The Wolfman remake, directed by Joe Johnston and starring Benicio del Toro, Anthony Hopkins, Emily Blunt, and Hugo Weaving, is a mostly faithful and sometimes worthy update of the original, 1941’s Universal classic starring Lon Chaney, Jr. and Claude Rains. The move alters a number of things, but the basic story is the same: Lawrence Talbot (del Toro) returns to his ancestral home in England after 20 years away upon learning of the death of his brother, reconciles uneasily with his estranged father (Hopkins), and deals with his cursed family history. Out at night investigating his brother’s death, Lawrence is attacked by a rampaging, wolf-like beast and wounded; most moviegoers can guess the rest of it from here, and but for an unexpected family back story, they’ll guess right.

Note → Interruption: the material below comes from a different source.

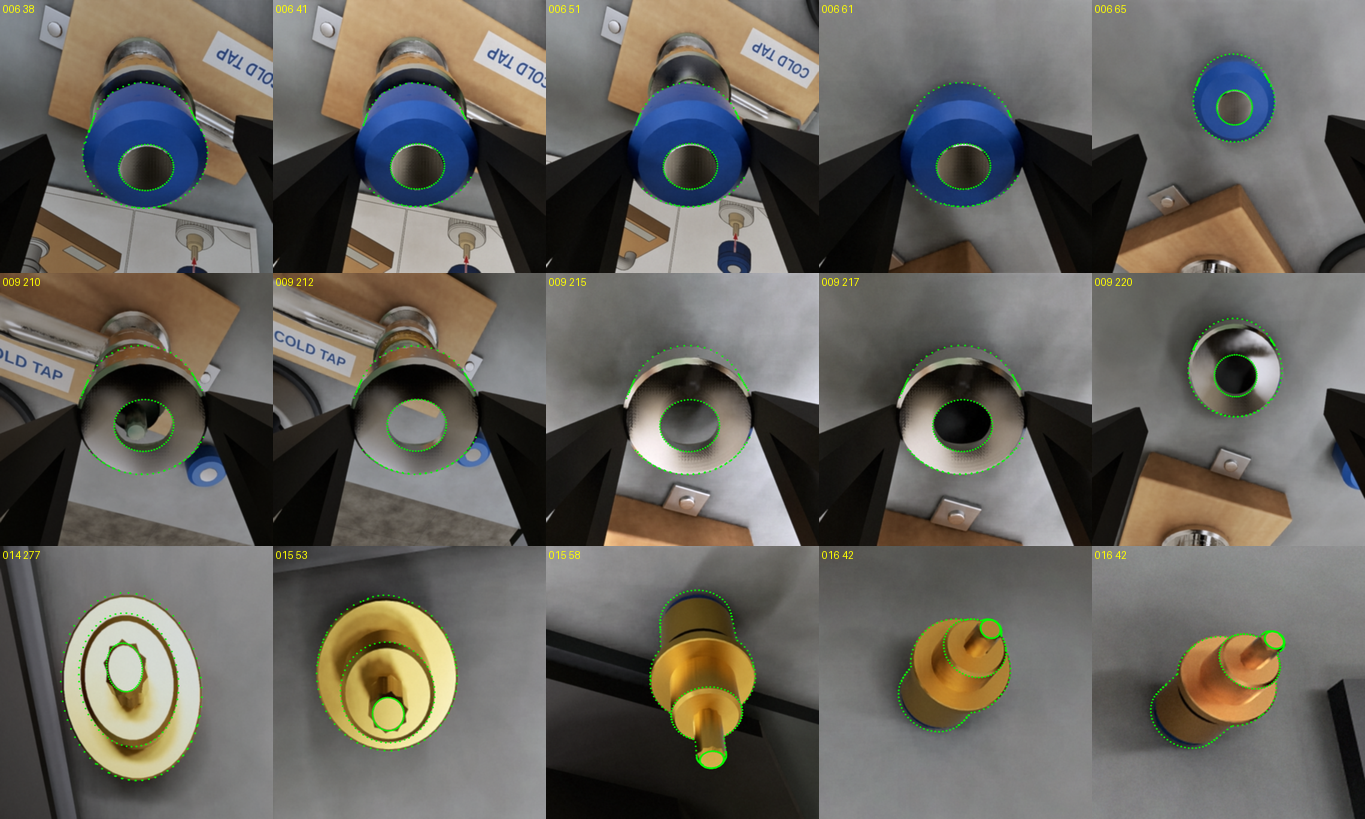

In a sense, the predictability is refreshing, as it signals the filmmakers’ desire to revive a genre, not cynically co-opt it for other purposes. The film looks great: it changes the time period from the 1940s to the 1890s, and the Victorian trappings are perfectly suited to a story about curses and the supernatural, and where most of the action takes place on the fog-bound English moors. Del Toro is an appealing and convincing successor to Chaney’s haunted Talbot.
As for the wolf himself, well, this is 2010: you can imagine the effects will look pretty good, and they do, thanks to famous makeup man Rick Baker, who also did An American Werewolf in London. Baker is a longtime admirer of Universal’s legendary makeup artist Jack Pierce, who created and applied the iconic looks for Boris Karloff in both Frankenstein and The Mummy and for Chaney in The Wolf Man. Baker wanted to update that look, and when you see his final creation you understand why he is regarded as a modern master.
But during production Baker complained that the filmmakers had decided to do the transformation scenes — the highlight of any werewolf picture, when viewers watch the character change from man to wolf — in computer-generated imagery. Pierce, of course, did not have access to CGI, and his transformation scenes required a painstaking physical process. Baker wanted to make an attempt at emulating that effort. But the film’s real sin in the use of CGI is not so much in the transformation scenes as in the action scenes, when the wolf man catapults around like a superhuman creature. All is thunderous movement and blinding speed and improbable leaps in the air, including leaps between buildings in an urban scene that makes one think he is watching Spiderman with fur.
In this regard The Wolfman becomes the latest entry in the long-running trend to make all such fantasy films into superhero movies. I suppose the reason why the superhero approach always wins out is simple enough — it’s popular; in other words, it pays — but maybe someday a director will create a monster who, while no longer an ordinary man, is still subject to the mortal world that the rest of us inhabit. Most of that nuance is lost in The Wolfman and other films of this kind.
Nuance is also thrown to the winds when it comes to the film’s depictions of violence, which revels in ripped flesh and blood, relying on sensory assault to do what suspense and character development did in the days before computers made us all lazy.
But there are other aspects to like. The movie achieves one fine moment of tension in its most memorable scene, which also seems a sly homage to King Kong. Lawrence, who by now has been institutionalized, is wheeled into a medical class, strapped to a wheelchair, to demonstrate that his lycanthropy is an illusion from which he has been cured by psychological counseling (which in truth consists of brutal and sadistic torture, including a submersion treatment that seems a clear allusion to waterboarding). But as the audience knows, Lawrence’s problems are not in his head. The scene has the same kind of churning tension and cathartic violence as the scene in King Kong when Kong breaks out of his shackles on a New York stage.
Director Johnston clearly reveres the Wolf Man original (if not 1935’s Werewolf of London, the genre’s true ancestor, though it’s mostly forgotten now). He’s brought back the gypsies who played such a key role in the 1941 film, and though there is no one to fill Maria Ouspenskaya‘s shoes as Maleva, the old woman who sees Talbot’s fate clearly, Geraldine Chaplin (daughter of Charlie) does a solid enough job reprising the role. The remake even features torch-bearing bands of men on the hunt for the monster, a staple of the old Universal films. That one detail alone put me in a forgiving mood.
The Wolfman is also blessedly free of the kind of ironic mockery that so many remakes of old classics seem unable to resist. There are no wolf jokes, no agitprop feminist characters comparing lusty men with ravenous beasts; even the Talbot family dog is principally used to illustrate the changes in Lawrence, not to provide a canine comic foil. In fact, The Wolfman‘s very earnestness, as refreshing as it is, may have met its match in the ironic consciousness of today’s audience. Throughout the movie, we hear the distinctive wolf howl echoing across the desolate moors; this works well so long as we don’t see the wolf man doing it. But when we do — and again, it’s in that urban scene, where the trappings are all wrong — it’s hard to suppress a chuckle or the suspicion that one has stumbled onto an excellent beer commercial.
Irony really is this culture’s silver bullet, against which even well-meaning tribute can only defend itself so much.